Oпасные мысли - Юрий Орлов
Шрифт:
Интервал:
Закладка:
«Дежурный!» Уже целый час колочу в дверь камеры без воды и туалета, куда меня сунули часов пять назад, в три часа ночи. Наконец, женский голос с той стороны двери: «Чего стучишь? В карцер захотел?»
«В туалет! Отлить!» Женщина уходит. Колочу и кричу снова. Через час тот же голос: «Чего?»
«Отлить!»
«Отливай в сапог». Уходит. Только идиоты вроде меня могут страдать на таком просторе: четыре угла, какая тебе еще уборная? В одном из углов — окровавленные тряпки, сюда заводили женщин. Еще через полтора часа послышались знакомые звуки раздачи пищи, и в дверь протягивают завтрак — кусок хлеба и недурную перловую кашу в измятой оловянной миске. Ложка с толстенной гладкой ручкой длиной всего с полпальца, чтобы заключенный не засунул ее себе или кому иному в глотку.
Наконец, выводят в туалет, а оттуда в большой зал, полный заключенных и солдат: обыск перед этапом. Собственно, солдаты ищут, не найдется ли чего полезного самим. Офицер, держа в руках мое дело, издали показывает на меня пальцем, и ко мне подходит сержант. — «Антисоветчик, блядь? Смотри какие чемоданы! Награды за шпионаж? Открывай!» Не дожидаясь, рвет крышку из всей силы, и книги, бумаги, все, что еще не было отобрано, всякая мелочь, сыплется на пол.
«Книги! Ты что, блядь, не знаешь? Пять книг — не больше!»
«Это в лагере. А здесь этап. Я еду на ссылку».
«Ты не знаешь, куда ты едешь. Пять книг!»
Подозвав капитана, я объясняю закон. Он молча отходит. «Ну, сука, погоди», — цедит сержант, кладет себе в карман мое бритвенное зеркало, забирает в охапку драгоценные личные письма, много раз благополучно прошедшие лагерную цензуру, и, заодно, сверток с дефицитными порошками для пластмассовых зубных коронок. Ирина послала их мне в лагерь в безуспешной попытке спасти мои зубы, они хранились на внешнем складе, и я взял их теперь на ссылку.
«Выходи! Живей!»
Спешно забросав обратно в чемоданы все подряд, получаю свою буханку хлеба, кулечек сахара и кучку килек на газету. Зная этапы, я запасся своими газетами.
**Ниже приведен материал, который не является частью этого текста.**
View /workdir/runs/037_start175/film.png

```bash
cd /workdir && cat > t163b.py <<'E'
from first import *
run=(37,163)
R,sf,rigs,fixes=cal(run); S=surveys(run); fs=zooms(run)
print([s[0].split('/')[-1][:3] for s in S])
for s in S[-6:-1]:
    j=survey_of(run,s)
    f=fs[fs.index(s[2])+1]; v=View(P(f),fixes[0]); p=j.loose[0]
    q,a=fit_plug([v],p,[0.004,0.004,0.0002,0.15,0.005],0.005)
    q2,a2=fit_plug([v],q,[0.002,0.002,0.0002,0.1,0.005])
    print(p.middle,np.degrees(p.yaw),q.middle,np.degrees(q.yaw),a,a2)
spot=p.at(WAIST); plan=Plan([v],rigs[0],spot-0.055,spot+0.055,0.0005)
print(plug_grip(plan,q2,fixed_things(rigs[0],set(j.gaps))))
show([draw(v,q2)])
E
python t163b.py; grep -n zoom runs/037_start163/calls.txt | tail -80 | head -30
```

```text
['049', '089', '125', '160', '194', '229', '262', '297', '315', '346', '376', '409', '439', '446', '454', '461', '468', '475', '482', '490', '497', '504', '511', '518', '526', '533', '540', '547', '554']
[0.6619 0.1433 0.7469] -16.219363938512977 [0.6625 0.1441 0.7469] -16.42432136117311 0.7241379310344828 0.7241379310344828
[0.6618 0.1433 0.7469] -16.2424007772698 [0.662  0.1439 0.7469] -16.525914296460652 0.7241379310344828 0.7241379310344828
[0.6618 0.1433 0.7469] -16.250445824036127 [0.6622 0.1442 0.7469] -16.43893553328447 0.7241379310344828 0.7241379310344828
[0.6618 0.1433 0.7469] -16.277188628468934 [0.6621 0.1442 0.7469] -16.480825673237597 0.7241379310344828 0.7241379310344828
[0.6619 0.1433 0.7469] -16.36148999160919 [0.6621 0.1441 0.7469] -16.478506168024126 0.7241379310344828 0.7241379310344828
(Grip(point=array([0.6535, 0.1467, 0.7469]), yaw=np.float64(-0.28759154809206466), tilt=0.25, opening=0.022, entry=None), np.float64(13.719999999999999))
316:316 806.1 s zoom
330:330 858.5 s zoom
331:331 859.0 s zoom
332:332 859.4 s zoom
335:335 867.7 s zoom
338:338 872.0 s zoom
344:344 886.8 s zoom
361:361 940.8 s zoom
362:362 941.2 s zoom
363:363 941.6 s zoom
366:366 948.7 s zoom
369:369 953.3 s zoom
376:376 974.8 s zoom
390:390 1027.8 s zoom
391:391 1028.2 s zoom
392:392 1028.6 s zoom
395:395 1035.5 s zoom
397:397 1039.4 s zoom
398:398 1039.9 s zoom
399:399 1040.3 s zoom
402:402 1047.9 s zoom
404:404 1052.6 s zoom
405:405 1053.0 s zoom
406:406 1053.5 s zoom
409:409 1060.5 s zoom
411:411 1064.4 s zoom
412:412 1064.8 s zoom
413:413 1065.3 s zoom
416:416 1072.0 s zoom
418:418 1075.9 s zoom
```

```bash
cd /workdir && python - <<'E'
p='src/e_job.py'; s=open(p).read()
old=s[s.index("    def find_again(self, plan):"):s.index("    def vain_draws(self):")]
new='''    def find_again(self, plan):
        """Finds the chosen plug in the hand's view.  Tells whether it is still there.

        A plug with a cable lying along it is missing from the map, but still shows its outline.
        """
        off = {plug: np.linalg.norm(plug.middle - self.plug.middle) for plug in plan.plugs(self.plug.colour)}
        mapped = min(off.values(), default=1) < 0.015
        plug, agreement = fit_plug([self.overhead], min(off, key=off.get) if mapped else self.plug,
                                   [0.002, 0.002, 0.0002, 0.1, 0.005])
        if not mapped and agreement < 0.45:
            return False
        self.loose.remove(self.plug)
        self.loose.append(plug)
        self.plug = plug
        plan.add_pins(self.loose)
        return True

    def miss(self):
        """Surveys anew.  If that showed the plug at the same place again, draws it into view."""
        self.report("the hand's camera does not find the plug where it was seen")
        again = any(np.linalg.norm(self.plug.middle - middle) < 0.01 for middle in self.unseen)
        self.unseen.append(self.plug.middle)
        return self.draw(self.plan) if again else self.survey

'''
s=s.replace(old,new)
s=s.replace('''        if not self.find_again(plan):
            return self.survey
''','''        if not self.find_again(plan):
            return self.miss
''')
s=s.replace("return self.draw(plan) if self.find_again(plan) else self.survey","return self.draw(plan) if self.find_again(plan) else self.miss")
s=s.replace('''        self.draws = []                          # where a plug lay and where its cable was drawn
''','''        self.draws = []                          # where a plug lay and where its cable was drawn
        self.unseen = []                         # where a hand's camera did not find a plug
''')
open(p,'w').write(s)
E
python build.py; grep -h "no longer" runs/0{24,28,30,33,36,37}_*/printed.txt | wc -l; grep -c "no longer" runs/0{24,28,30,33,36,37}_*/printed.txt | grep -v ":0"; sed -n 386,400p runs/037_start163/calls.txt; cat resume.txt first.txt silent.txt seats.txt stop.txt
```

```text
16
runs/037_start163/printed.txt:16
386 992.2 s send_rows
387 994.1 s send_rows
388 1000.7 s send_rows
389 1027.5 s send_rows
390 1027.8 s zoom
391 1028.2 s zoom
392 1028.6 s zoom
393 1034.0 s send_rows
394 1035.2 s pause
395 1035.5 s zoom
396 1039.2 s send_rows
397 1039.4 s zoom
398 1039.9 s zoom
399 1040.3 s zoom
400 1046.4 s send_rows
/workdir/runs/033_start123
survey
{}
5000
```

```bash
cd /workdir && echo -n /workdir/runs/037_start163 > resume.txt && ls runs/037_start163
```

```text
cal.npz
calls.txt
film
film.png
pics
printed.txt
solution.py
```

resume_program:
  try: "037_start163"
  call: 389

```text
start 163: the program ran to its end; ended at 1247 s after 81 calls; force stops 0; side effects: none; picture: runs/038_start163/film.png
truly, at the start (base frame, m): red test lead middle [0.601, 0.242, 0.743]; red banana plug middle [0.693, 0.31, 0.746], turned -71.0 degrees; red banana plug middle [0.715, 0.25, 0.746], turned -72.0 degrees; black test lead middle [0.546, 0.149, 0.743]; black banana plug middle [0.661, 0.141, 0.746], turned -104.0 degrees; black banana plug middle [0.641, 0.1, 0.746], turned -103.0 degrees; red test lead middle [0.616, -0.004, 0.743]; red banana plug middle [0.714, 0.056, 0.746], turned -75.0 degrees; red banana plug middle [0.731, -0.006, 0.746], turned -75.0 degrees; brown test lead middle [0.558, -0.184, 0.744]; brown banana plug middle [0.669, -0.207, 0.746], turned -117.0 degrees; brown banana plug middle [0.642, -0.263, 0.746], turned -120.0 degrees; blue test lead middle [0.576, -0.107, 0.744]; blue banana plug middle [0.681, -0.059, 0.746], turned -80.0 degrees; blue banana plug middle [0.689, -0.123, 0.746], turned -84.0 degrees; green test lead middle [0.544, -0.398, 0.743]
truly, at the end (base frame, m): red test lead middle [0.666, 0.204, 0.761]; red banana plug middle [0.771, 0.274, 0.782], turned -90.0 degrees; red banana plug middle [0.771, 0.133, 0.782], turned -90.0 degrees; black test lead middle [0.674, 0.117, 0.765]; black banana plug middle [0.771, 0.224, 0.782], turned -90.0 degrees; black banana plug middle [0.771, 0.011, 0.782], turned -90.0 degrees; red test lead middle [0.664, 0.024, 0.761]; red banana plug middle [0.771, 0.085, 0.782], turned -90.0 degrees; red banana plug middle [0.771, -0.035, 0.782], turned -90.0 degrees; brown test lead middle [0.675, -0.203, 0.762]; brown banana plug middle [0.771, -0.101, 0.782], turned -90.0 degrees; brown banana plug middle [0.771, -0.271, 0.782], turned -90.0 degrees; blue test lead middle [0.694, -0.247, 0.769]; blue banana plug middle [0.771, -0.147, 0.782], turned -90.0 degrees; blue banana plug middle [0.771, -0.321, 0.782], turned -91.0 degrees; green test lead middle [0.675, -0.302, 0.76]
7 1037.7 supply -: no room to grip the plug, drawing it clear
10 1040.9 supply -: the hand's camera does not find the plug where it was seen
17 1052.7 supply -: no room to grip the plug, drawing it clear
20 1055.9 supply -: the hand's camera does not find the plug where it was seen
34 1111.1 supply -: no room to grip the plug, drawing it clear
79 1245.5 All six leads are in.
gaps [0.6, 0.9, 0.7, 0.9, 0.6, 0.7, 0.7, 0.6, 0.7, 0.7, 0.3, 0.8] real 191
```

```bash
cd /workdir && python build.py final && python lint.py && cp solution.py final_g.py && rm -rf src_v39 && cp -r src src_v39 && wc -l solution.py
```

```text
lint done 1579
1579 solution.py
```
Нами забивают «воронки», мужчин в одни отсеки, женщин в другие. Две женщины в нашем «воронке» не помещаются в малом боксике 50 на 50 на 150 сантиметров, солдаты заталкивают их одна на другую и с «раз-два-ух-нем» закрывают дверь. Мужчины в большом боксе полтора на два метра. Кому-то повезло попасть на боковые скамейки; другие перманентно падают на них, держась за стенки; центр упакован, как нейтроны в белом карлике, так что там падать некуда. Запирают. Между нами и кабиной шофера автоматчики с овчаркой. Кто-то из уголовников просит у них окурок, ему дают. «Воронок» мчится на товарную станцию. Обычные пассажиры не увидят нас там, двери пассажирских вагонов будут закрыты, когда нами будут загружать столыпинские вагоны.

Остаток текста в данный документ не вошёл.